The United States exerted additional pressure on Iran over the past few months by expanding sanctions to target more companies accused of supporting Iran’s missile program. U.S. President Donald Trump, on October 13, refused to re-certify Iran’s compliance with the Joint Comprehensive Plan of Action, leaving it up to Congress to decide whether new sanctions should be imposed. However, this escalation by the US is facing strong opposition from other world powers such as Russia and the European Union, which reject any threats to the nuclear deal and continue to view such potential as undermining stability in the Middle East.
Amid this pressure, Iran’s oil industry appears to be vulnerable to new risks including a decline in crude prices and exports to international markets, a slowdown of investment joint ventures signed between Iran and foreign oil corporations over the past two years, including a deal between National Iranian Oil Company and French oil major Total to develop 11th phase of the giant South Pars gasfield.
Significant Decline
The US Administration appears to be well aware of international opposition to any existential threats to the nuclear deal and potential negative consequences on the global oil industry. This is what prompted some U.S. officials to offer filling any gaps in oil supplies, to Asia in particular, that can result from sanctions imposed on Iran to deny it from oil revenue.

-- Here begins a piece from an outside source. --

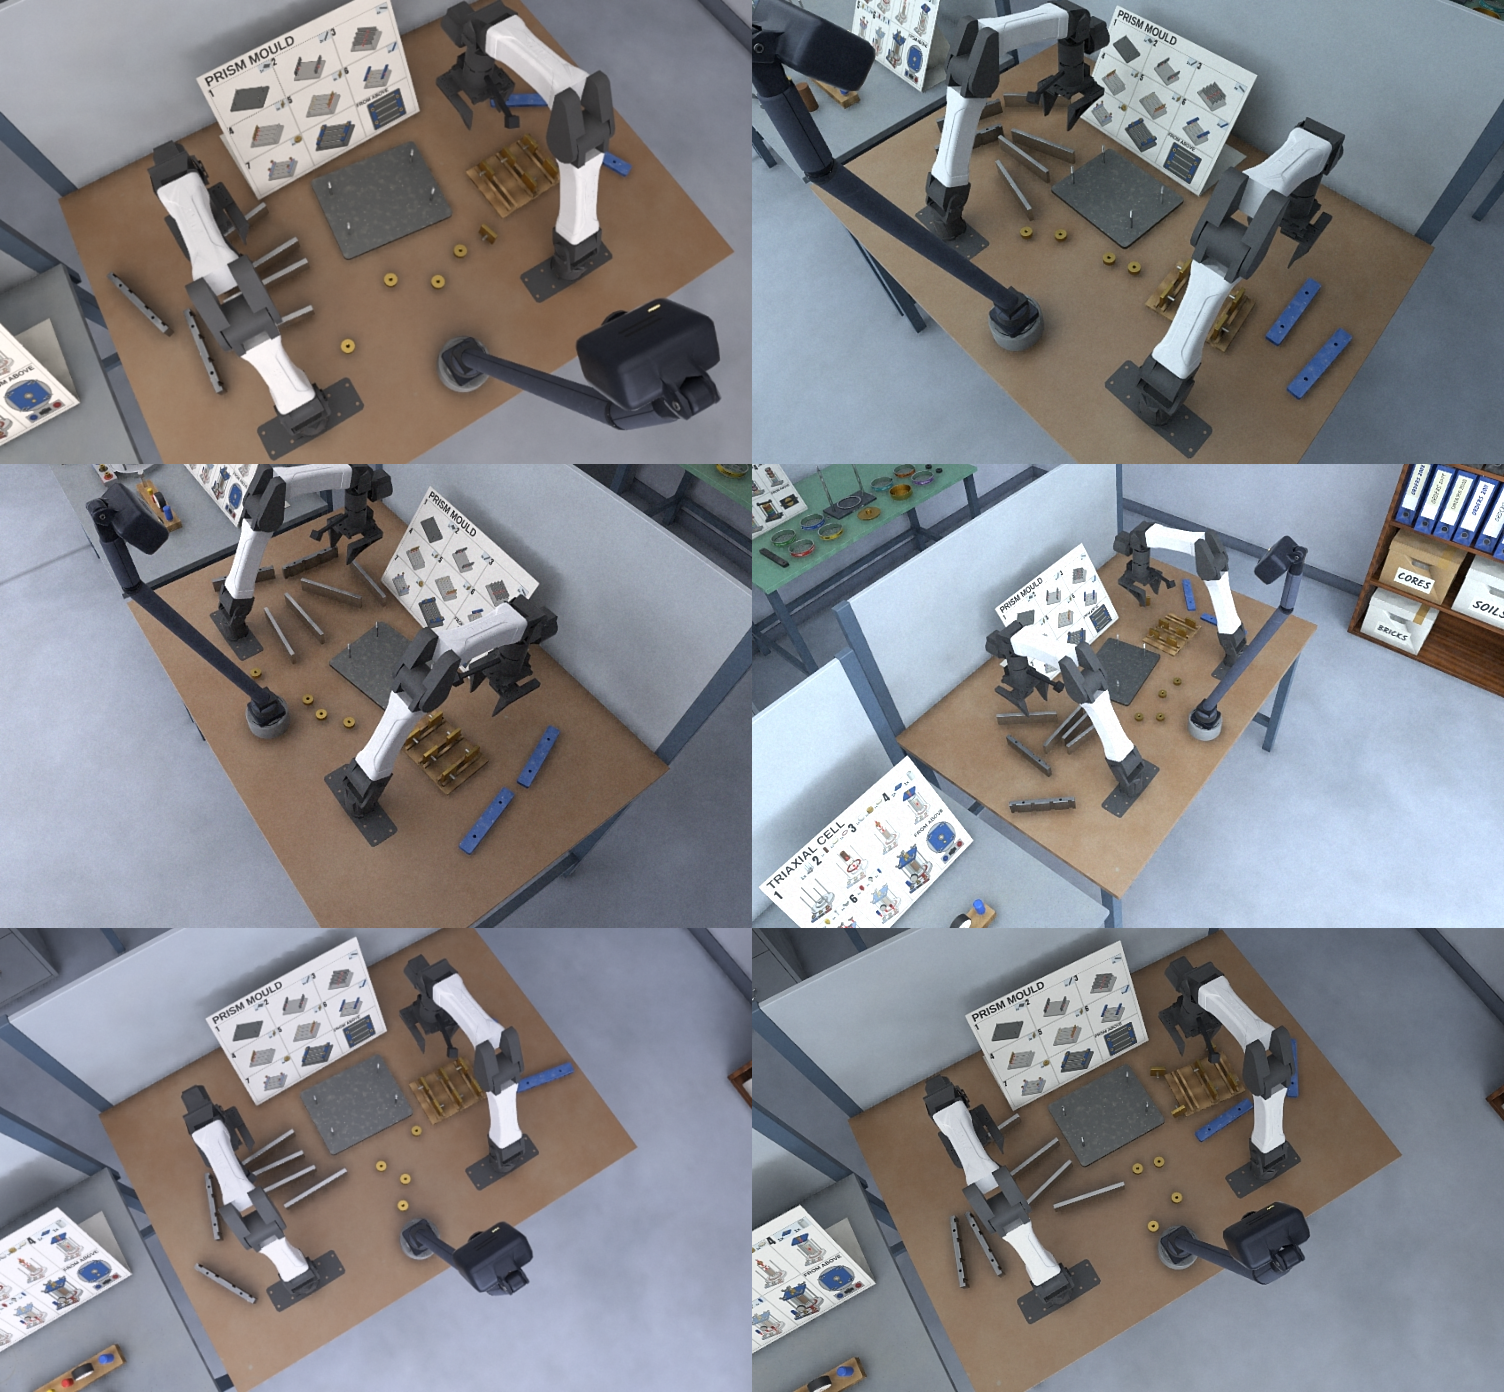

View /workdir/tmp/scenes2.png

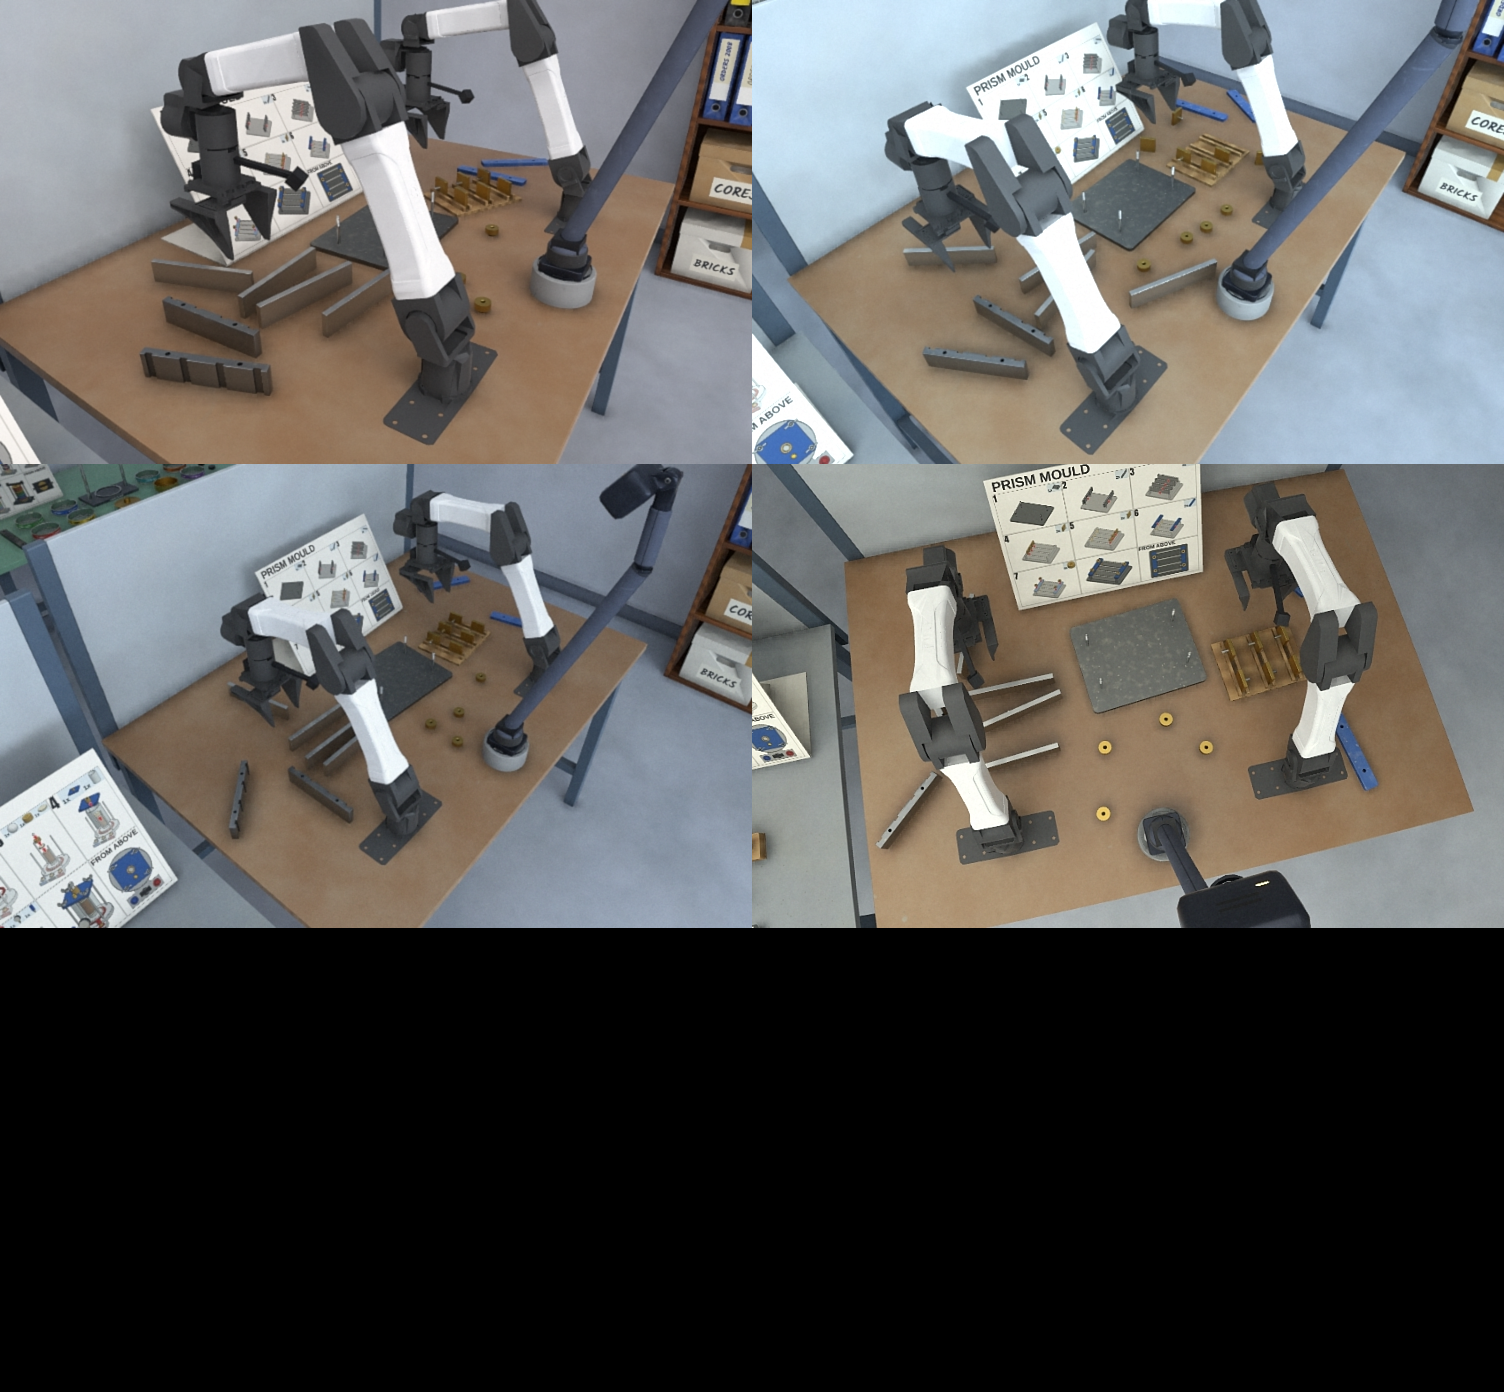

Recently, the US Administration appeared to have succeeded in pushing Iranian oil buyers to rely on other suppliers. South Korea's imports of Iranian crude oil fell 9.5 percent to 390,675 barrels per day (bpd) in October 2017 from the previous month. But despite the drop, Iran’s oil exports hit a record high of 2.5 million bpd in September.
Accordingly, the National Iranian Oil Company will have to offer crude shipments for delivery in December to customers in Asia at lower prices, compared to other Middle Eastern crudes. The offer means the prices will drop below the usual level of between $54 and $56 while supplies continue to flow from other Middle East producers from Iraq in particular.
Moreover, strained relations between Iran and the United States have recently raised fears among global oil companies that their deals signed with the Iranian Oil Company to develop oil and gas fields would be threatened. In October, Total CEO Patrick Pouyanné said the French oil and gas major would examine the consequences of Trump’s decision, and if there are any laws that obliges it to withdraw from Iran, then it will comply.
Direct Impact
Plans by U.S. institutions including Congress to impose new economic sanctions on Iran can have direct impact on Iran’s oil and gas industry. Firstly, Iran’s exports will be denied access to global markets and Europe in particular, as was the case before January 2016.
According to several views, some buyers are likely to abandon Iranian oil supplies in favor of other suppliers to avoid any potential political tension with the United States. However, Asian buyers and China in particular, which adopts a more risk-taking policy on importing Iranian crude, would not follow suit. This is mainly because Asian countries continued to import oil from Iran prior to January 2016. In any case, imposing more sanctions on Iran will put more pressure on the cost of Iranian crude oil supplies to global markets.
Secondly, a number of global oil firms, from Europe in particular, are likely to abandon the Iranian market in compliance with U.S. sanctions, which French oil major Total, for instance, did in the past. But such a move will depend on the type and scope of U.S. sanctions, which will be more detrimental to global oil firms if they once again blocked their access to the Iranian banking system.
Nonetheless, after the nuclear deal, it became more difficult for the U.S. to convince other involved international parties to accept further escalation against Iran even over its missile program. This would make the impact of U.S. sanctions on Iranian oil exports limited, especially because Asian markets may offset losses sustained due to abandoning Iranian crude.
Auxiliary Strategy
The US Administrations appears to be well aware of international opposition to any existential threats to the nuclear deal with Iran and potential negative consequences on the global oil industry. This is what prompted some U.S. officials to offer filling any gaps in oil supplies, to Asia in particular, that can result from sanctions imposed on Iran to deny it from oil revenue.
This was evidenced by statements delivered in late September by Ryan Zinke, United States Secretary of the Interior, who hinted that the US energy dominance plan will use U.S. oil as an economic leverage to deprive Iran from oil revenue and prevent it from funding terrorism and developing nuclear weapons. He said the United States’ economic leverage would work to supplant every drop of crude that Iran produces, and energy dominance is part of that.
Overall, the United States increased its oil exports to Asia when the price of U.S. benchmark West Texas Intermediate became more attractive trading at $5.5 a barrel less than the global benchmark Brent prices, compared to $2.5 a barrel previously.
In November 2017, US oil exports to Asia soared to 675,000 bpd, a 50 percent jump on the 427,000 bpd that was offloaded in Asia in October. Moreover, China, world’s top crude importer, ramped up purchases from the United States, taking the equivalent of about 127,000 bpd of U.S. crude in the first nine months of 2016, which represents a 880 percent increase on the same period in 2016.
That said, it can be argued that the United States is planning to consolidate its position as a major oil supplier to Asia, which will not only help it eliminate its surplus shale crude, but also produce a new mechanism to put more pressure on Iran by weakening its presence in Asian oil markets.